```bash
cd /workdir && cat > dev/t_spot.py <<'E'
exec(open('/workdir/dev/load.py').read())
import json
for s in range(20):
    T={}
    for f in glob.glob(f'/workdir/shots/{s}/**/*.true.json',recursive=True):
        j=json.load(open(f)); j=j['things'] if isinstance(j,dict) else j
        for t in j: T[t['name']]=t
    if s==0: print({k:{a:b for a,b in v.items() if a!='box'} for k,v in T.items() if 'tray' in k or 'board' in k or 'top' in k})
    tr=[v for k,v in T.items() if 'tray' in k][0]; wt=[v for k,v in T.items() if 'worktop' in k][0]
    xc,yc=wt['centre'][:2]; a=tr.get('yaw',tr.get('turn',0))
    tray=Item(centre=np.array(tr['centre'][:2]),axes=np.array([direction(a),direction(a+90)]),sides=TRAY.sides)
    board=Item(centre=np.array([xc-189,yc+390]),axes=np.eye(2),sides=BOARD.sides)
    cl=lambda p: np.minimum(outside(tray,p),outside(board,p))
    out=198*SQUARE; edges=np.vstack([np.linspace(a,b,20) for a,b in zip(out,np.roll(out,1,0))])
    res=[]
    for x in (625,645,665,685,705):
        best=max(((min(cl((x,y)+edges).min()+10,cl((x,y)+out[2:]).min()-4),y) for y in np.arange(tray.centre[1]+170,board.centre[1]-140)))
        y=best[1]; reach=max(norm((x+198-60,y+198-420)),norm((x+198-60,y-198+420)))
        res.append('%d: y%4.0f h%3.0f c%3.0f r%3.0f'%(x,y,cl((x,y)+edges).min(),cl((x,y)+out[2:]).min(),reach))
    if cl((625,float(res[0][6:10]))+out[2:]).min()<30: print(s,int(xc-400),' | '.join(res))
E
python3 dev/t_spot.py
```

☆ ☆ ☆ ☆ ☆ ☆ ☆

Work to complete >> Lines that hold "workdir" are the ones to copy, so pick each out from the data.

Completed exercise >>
cd /workdir && cat > dev/t_spot.py <<'E'
exec(open('/workdir/dev/load.py').read())
    for f in glob.glob(f'/workdir/shots/{s}/**/*.true.json',recursive=True):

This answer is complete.